Der gelernte Molkerei-Ingenieur, der in diesem Monat in den Ruhestand wechselt, steht für den Thise-Erfolg. Eigentlich sei er ja ein traditionell Konservativer vom Lande, sagt er und gibt zu: „Die wirklich was bewegt haben in Richtung ökologischer Landwirtschaft, das waren die von der Linken.“ So Leute wie Renate Künast, sagt er. Die frühere deutsche Landwirtschaftsministerin von den Grünen besuchte Pedersen letztes Jahr auf der Nürnberger Bio-Lebensmittelmesse.
Markt für Bio-Lebensmittel in Dänemark schrumpfte zuletzt
Daheim stand für die linken Wurzeln Thises auch der langjährige Verkaufschef Mogen Poulsen, der sich selbst als „waschechten 68er“ einstuft. Er war 1973 von Kopenhagen aufs Land gezogen, hatte eine Kuh im Stall und erst mal keine Ahnung von Landwirtschaft. Den erstaunlichen Erfolg der Genossenschaft erklärt er auch damit, dass deren „Draufgängertum“ vor allem der städtischen Kundschaft immer sehr gefallen habe.
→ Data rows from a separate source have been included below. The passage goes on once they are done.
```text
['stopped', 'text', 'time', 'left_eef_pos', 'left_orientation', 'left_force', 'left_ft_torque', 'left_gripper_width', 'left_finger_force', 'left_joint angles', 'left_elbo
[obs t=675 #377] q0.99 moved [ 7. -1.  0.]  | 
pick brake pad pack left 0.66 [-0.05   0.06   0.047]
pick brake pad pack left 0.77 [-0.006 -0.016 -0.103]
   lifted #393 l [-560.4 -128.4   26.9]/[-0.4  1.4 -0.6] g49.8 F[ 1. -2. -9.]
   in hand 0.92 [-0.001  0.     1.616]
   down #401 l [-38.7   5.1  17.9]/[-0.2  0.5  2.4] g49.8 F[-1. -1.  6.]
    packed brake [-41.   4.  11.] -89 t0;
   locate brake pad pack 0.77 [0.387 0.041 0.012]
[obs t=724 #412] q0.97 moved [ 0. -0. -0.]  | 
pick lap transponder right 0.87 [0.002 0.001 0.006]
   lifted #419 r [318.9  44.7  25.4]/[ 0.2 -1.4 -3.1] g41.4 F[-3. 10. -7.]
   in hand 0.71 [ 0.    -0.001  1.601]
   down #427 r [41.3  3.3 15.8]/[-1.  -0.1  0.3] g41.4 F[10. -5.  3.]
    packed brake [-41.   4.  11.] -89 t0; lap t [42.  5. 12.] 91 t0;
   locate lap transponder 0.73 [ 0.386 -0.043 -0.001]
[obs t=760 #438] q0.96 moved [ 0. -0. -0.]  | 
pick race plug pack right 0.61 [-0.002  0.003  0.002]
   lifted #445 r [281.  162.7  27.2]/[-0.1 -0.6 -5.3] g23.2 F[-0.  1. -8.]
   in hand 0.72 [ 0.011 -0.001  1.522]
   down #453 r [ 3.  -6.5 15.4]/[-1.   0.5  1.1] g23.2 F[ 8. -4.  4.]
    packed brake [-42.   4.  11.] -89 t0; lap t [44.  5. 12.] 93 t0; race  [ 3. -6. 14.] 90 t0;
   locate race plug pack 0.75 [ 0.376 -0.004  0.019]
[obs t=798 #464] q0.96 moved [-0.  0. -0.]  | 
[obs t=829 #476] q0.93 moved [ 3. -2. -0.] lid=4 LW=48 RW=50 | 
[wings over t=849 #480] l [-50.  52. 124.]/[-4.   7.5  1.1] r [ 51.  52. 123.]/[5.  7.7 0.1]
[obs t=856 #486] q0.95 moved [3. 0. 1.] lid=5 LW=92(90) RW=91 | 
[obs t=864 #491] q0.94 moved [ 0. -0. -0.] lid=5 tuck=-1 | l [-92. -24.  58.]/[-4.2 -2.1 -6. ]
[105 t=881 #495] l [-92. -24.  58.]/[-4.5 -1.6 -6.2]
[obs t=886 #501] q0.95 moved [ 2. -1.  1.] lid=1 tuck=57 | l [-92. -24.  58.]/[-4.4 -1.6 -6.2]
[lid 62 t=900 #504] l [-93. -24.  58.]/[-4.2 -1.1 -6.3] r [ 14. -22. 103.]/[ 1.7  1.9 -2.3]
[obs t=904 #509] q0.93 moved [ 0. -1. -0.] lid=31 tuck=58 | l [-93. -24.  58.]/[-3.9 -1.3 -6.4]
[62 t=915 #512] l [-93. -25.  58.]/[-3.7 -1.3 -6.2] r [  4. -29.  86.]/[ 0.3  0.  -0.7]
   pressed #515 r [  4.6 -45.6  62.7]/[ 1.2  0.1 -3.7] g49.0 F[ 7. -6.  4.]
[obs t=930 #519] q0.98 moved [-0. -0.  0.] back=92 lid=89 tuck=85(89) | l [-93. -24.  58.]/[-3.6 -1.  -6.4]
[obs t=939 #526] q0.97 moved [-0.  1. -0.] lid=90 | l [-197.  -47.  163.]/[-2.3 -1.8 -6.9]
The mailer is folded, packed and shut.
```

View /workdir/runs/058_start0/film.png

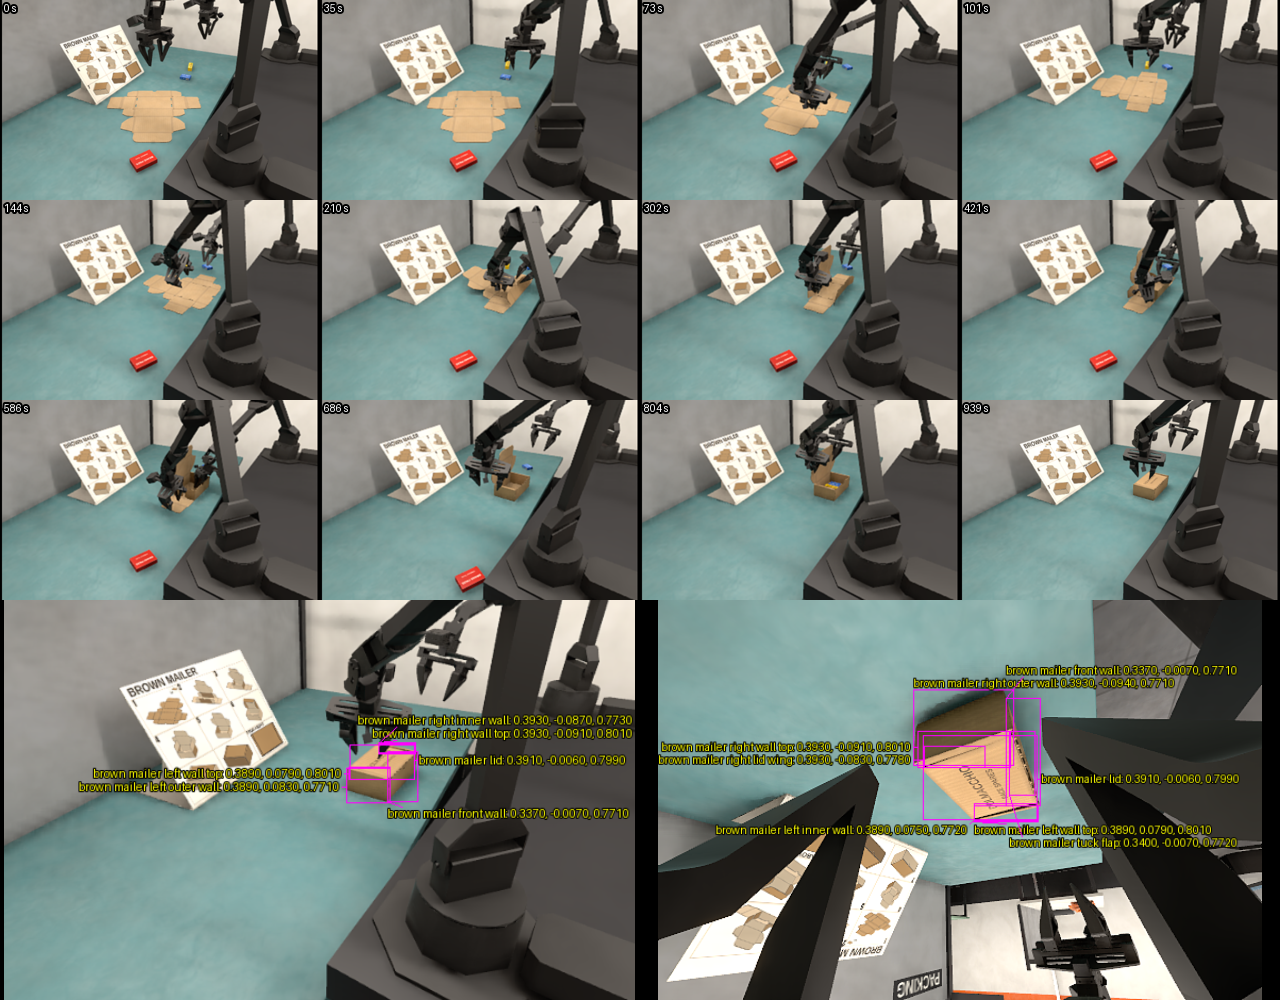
Mit Corona und Inflation ist der Absatz von Bio-Lebensmitteln in Dänemark geschrumpft und damit auch der Spielraum für Draufgängertum. Thise setzt knapp die Hälfte der eigenen Produkte exklusiv bei der heimischen Coop-Supermarktkette ab, die in gewaltigen Schwierigkeiten steckt. Im letzten Jahr konnte die Genossenschaft den Milchlieferanten nur einen niedrigeren Preis zahlen als der übermächtige Konkurrent Arla seinen Lieferanten. „Das wurmt mich enorm“, sagt Pedersen in seinem Büro, ehe er dem Fragesteller wieder munter fluchend Optimismus anbietet, zusammen mit Kostproben von Thises Nordsee-, dem Leuchtturm- sowie dem Grubenkäse.
Das bescheidene Büro war vor 68 Jahren auch Pedersens Geburtsort, damals als Schlafzimmer der Eltern über der Dorfmolkerei. Über seinen Nachfolger Svend Schou Borch sagt er, am wichtigsten sei, dass da „ein ordentlicher und emphatischer Mensch kommt“.